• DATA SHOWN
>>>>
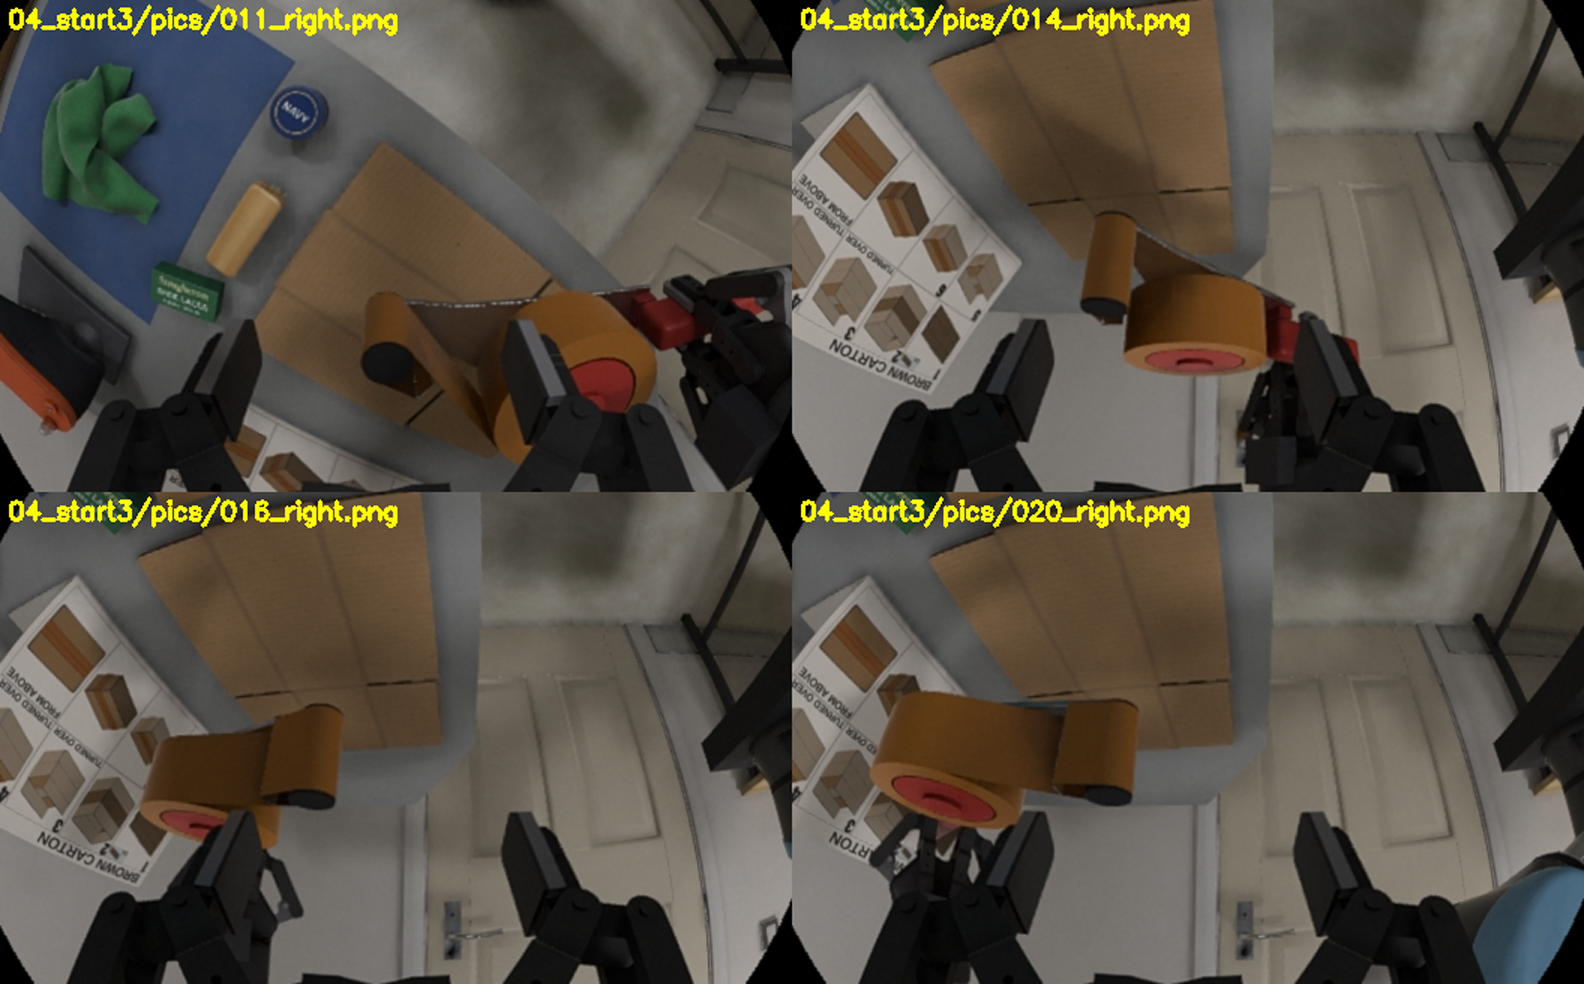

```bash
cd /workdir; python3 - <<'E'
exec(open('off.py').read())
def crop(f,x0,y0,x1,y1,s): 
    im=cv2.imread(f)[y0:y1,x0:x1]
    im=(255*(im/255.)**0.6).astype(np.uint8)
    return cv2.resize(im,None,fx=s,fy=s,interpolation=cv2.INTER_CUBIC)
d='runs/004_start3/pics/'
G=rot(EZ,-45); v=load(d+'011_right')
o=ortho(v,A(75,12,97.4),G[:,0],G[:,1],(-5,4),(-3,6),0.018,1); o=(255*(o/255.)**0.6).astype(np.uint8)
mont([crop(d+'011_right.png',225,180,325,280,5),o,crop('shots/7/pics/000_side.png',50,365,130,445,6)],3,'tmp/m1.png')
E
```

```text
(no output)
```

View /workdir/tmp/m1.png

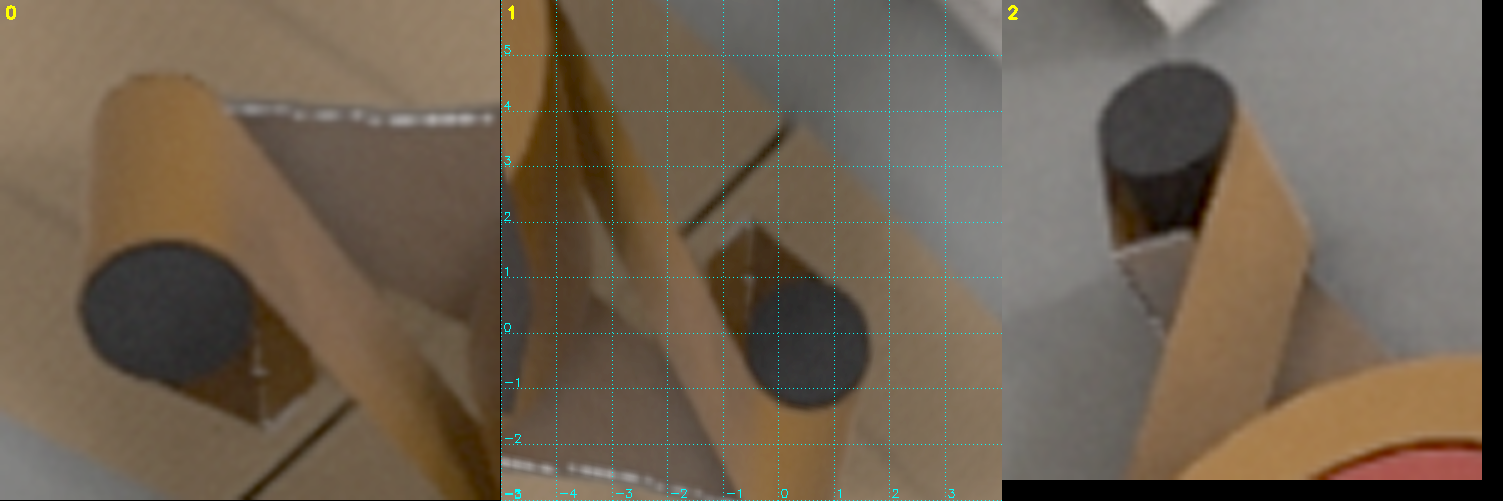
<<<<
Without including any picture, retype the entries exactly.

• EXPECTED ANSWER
```bash
cd /workdir; python3 - <<'E'
exec(open('off.py').read())
def crop(f,x0,y0,x1,y1,s): 
    im=cv2.imread(f)[y0:y1,x0:x1]
    im=(255*(im/255.)**0.6).astype(np.uint8)
    return cv2.resize(im,None,fx=s,fy=s,interpolation=cv2.INTER_CUBIC)
d='runs/004_start3/pics/'
G=rot(EZ,-45); v=load(d+'011_right')
o=ortho(v,A(75,12,97.4),G[:,0],G[:,1],(-5,4),(-3,6),0.018,1); o=(255*(o/255.)**0.6).astype(np.uint8)
mont([crop(d+'011_right.png',225,180,325,280,5),o,crop('shots/7/pics/000_side.png',50,365,130,445,6)],3,'tmp/m1.png')
E
```

```text
(no output)
```

View /workdir/tmp/m1.png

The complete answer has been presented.